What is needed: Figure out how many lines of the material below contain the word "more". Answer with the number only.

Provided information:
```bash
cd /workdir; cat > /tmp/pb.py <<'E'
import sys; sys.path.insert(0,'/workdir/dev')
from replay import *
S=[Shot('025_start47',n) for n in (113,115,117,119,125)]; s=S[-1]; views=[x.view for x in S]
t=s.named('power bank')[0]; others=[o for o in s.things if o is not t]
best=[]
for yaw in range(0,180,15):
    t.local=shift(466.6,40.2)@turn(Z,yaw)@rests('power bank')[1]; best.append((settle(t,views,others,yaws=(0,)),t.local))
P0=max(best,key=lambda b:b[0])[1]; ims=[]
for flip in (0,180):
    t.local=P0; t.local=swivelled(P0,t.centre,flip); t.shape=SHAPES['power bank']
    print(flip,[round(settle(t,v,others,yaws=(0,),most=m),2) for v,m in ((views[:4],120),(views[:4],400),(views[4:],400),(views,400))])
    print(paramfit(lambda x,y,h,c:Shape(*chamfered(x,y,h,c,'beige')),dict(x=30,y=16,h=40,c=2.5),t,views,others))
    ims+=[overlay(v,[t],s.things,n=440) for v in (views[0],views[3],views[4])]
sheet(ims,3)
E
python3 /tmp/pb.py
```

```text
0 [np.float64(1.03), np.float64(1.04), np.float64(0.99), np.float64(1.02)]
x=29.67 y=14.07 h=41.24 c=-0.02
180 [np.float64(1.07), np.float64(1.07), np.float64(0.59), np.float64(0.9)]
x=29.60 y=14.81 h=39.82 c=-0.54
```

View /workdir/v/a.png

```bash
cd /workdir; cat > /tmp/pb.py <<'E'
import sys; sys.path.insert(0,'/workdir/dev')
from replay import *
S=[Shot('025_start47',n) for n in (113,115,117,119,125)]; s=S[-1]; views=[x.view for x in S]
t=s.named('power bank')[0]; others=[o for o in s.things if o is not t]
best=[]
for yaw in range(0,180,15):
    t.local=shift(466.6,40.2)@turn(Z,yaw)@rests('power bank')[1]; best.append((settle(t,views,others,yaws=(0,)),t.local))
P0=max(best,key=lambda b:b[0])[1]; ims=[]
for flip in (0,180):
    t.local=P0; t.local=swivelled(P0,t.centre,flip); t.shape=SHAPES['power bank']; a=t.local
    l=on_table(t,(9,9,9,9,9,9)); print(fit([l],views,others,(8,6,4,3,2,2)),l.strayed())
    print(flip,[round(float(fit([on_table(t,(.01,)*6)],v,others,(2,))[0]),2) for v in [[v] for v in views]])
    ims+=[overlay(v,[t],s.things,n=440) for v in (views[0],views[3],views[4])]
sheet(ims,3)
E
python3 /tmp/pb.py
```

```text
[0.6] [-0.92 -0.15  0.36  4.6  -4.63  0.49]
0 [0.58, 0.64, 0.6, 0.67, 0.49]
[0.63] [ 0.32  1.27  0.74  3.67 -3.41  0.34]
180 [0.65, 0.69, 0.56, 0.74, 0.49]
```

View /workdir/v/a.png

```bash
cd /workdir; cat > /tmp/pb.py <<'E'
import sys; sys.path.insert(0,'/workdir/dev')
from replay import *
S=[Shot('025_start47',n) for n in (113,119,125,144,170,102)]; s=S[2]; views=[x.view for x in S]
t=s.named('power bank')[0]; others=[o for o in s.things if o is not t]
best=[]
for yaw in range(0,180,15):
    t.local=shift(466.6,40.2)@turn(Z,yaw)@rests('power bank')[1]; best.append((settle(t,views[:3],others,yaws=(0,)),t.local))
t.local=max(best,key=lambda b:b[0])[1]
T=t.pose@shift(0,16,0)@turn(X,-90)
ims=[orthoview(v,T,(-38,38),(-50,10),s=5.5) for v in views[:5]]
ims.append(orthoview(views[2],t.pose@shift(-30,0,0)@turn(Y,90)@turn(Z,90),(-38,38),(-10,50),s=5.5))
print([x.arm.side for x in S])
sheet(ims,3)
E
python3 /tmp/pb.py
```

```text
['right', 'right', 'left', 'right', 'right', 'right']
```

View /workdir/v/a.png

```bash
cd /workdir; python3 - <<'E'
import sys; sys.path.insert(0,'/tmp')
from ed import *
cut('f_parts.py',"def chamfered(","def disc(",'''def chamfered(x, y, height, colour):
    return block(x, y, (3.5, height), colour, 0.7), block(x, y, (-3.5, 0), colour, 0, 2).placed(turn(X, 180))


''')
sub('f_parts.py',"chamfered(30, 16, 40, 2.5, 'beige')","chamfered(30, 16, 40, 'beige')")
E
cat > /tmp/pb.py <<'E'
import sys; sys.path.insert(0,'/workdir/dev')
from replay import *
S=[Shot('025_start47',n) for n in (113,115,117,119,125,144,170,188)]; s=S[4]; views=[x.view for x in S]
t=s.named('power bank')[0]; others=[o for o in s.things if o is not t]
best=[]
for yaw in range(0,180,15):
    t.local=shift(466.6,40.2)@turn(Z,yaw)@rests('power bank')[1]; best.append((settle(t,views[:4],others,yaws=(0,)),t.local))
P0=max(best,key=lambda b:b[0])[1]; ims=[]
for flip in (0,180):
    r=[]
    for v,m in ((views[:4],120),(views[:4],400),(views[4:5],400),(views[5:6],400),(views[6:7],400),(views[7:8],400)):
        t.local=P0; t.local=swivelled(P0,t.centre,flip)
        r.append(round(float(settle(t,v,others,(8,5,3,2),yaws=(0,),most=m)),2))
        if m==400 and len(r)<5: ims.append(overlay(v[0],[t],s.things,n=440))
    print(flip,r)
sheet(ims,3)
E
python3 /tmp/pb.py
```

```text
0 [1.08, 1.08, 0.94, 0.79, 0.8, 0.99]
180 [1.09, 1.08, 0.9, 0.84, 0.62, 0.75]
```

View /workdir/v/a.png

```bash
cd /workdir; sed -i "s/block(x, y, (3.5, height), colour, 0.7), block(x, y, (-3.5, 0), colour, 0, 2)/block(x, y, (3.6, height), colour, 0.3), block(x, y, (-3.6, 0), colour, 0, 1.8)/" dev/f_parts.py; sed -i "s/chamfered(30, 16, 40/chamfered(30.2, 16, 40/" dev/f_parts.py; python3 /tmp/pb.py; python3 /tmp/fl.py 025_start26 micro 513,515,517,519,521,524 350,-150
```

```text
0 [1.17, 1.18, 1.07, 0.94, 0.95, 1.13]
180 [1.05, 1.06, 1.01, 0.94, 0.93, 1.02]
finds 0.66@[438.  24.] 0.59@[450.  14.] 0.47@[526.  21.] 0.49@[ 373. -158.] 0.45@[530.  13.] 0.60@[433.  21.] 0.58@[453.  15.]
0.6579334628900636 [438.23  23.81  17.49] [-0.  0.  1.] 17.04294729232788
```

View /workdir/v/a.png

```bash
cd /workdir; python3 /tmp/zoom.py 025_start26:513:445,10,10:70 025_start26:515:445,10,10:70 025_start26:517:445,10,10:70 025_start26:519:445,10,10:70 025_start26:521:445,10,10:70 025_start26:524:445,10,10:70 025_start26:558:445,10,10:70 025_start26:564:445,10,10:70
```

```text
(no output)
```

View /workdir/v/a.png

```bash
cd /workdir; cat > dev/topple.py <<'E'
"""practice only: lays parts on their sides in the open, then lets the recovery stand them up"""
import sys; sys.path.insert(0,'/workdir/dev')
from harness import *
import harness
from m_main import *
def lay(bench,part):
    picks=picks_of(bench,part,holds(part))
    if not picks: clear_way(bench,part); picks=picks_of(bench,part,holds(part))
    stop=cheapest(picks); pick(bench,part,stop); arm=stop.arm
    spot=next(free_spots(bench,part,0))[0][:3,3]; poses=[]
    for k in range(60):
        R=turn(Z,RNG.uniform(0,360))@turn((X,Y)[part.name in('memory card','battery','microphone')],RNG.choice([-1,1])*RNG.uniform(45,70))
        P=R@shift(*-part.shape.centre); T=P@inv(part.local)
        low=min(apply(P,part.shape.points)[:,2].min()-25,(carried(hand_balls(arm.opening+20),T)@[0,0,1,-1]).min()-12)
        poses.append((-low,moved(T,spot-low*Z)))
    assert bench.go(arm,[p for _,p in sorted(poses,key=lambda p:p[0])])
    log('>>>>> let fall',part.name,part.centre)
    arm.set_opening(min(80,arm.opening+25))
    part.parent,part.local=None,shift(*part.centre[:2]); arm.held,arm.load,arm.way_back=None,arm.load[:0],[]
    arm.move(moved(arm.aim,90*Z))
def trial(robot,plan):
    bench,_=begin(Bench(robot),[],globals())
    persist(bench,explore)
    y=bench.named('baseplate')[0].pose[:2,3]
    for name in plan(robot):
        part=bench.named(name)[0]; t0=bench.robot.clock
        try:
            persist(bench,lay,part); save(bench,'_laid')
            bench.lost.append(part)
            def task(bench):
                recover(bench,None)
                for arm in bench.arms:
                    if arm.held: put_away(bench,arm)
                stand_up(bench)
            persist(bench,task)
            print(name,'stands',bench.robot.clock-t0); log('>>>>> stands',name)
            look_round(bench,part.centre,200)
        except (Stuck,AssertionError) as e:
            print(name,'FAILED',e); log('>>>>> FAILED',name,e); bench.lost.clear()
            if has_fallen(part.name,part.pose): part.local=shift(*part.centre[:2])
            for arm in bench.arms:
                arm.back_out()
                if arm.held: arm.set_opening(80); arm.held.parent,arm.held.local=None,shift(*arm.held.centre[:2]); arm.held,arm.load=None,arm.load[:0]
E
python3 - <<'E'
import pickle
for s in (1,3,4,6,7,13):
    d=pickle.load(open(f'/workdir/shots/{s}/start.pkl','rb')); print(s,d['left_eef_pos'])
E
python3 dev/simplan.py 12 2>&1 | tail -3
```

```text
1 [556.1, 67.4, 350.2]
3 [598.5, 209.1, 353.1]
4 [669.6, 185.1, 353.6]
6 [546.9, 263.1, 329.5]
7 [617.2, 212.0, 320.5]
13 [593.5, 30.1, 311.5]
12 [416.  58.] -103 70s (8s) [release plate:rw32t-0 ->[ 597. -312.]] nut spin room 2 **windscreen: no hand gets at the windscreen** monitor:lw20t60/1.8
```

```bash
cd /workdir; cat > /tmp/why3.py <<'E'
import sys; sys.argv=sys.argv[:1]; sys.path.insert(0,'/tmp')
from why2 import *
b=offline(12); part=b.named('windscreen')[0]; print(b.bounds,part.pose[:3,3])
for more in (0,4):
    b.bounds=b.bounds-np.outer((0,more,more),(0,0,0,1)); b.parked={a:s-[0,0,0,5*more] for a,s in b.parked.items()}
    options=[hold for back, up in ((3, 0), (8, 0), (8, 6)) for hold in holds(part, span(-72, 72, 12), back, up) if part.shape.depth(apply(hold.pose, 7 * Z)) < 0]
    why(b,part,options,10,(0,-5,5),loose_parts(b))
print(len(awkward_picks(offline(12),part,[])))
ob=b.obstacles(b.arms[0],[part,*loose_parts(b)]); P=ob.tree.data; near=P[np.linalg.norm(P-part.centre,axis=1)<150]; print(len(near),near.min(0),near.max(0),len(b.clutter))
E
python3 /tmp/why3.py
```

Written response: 2